- League: LEB Plata
- Sport: Basketball
- Number of games: 306 (regular season)
- Number of teams: 18

Regular Season
- Season champions: Akasvayu Vic
- Season MVP: Stevie Johnson

Play-offs
- Play-offs champions: Illescas Urban CLM
- Play-offs runners-up: Farho Gijón

LEB Plata seasons
- ← 2006–072008–09 →

= 2007–08 LEB Plata season =

The 2007–08 LEB Plata season was the 8th season of the LEB Plata, second league of the Liga Española de Baloncesto and third division in Spain. It is also named Adecco Plata for sponsorship reasons.

==Competition format==
18 teams play the regular season. This is a round robin, where each team will play twice against every rival. The champion of the Regular Season is promoted to LEB Oro and the eight next teams join the play-offs. A best-of-three quarterfinal and a Final Four decided the second promoted team.

The last two qualified teams were relegated to LEB Bronce.

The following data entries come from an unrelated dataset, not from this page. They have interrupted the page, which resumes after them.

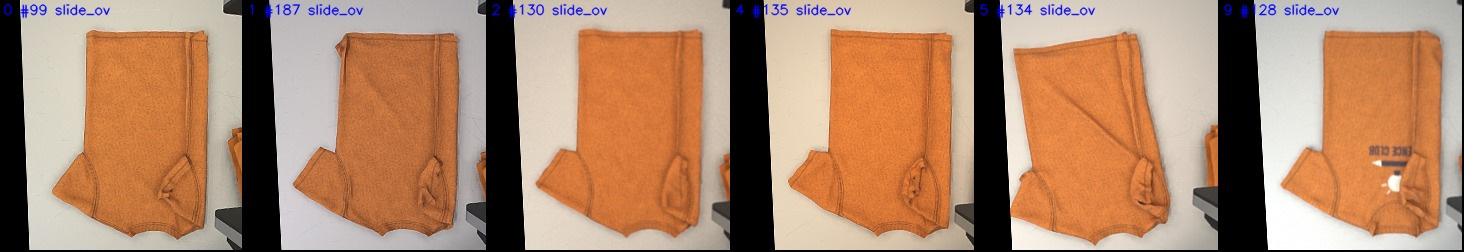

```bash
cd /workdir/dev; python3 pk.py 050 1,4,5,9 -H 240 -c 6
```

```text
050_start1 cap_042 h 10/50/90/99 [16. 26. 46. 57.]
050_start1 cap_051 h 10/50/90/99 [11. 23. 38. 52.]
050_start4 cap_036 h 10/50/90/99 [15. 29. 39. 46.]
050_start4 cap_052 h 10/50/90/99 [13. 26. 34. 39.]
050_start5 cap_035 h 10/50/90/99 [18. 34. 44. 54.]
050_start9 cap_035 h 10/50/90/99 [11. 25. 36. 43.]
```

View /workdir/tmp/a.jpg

If two or more teams have got the same number of winning games, the criteria of tie-breaking are these:
1. Head-to-head winning games.
2. Head-to-head points difference.
3. Total points difference.

== Regular season ==

===League table===

| # | Teams | GP | W | L | PF | PA | PT | Qualification or relegation |
| 1 | Akasvayu Vic | 34 | 27 | 7 | 2553 | 2311 | 61 | Promotion to LEB Oro |
| 2 | Illescas Urban CLM | 34 | 24 | 10 | 2652 | 2509 | 58 | Promotion playoffs |
| 3 | Clínicas Rincón Axarquía | 34 | 24 | 10 | 2607 | 2374 | 58 |
| 4 | CajaRioja | 34 | 23 | 11 | 2640 | 2476 | 57 |
| 5 | Calefacciones Farho Gijón | 34 | 23 | 11 | 2690 | 2590 | 57 |
| 6 | Deportes Blanes BS Almería | 34 | 21 | 13 | 2645 | 2503 | 55 |
| 7 | Cáceres 2016 | 34 | 20 | 14 | 2674 | 2596 | 54 |
| 8 | CAI Huesca Cosarsa | 34 | 19 | 15 | 2582 | 2457 | 53 |
| 9 | Plasencia Extremadura | 34 | 17 | 17 | 2689 | 2689 | 51 |
| 10 | Tarragona 2016 | 34 | 17 | 17 | 2655 | 2538 | 51 |
| 11 | Qalat Cajasol | 34 | 14 | 20 | 2631 | 2789 | 48 |
| 12 | Bàsquet Muro | 34 | 14 | 20 | 2631 | 2789 | 48 |
| 13 | Alimentos de Palencia | 34 | 12 | 22 | 2493 | 2619 | 46 |
| 14 | Ourense Grupo Juanes | 34 | 12 | 22 | 2398 | 2549 | 46 |
| 15 | WTC Cornellà | 34 | 11 | 23 | 2347 | 2633 | 45 |
| 16 | CB Prat Joventut | 34 | 11 | 23 | 2353 | 2576 | 45 |
| 17 | Imaje Sabadell Gapsa | 34 | 9 | 25 | 2353 | 2576 | 43 | Relegation to LEB Bronce |
| 18 | Costa Urbana Playas de Santa Pola | 34 | 8 | 26 | 2459 | 2642 | 42 |

==Playoffs==
Teams qualified from 2nd to 9th will play the promotion play-off. If the winner of Copa LEB Plata is qualified between 2nd and 5th at the final of the Regular Season, it will join the play-offs as 2nd qualified. A best-of-three series and a Final Four hosted at Cáceres (with re-seeding) decided who promotes to LEB Oro.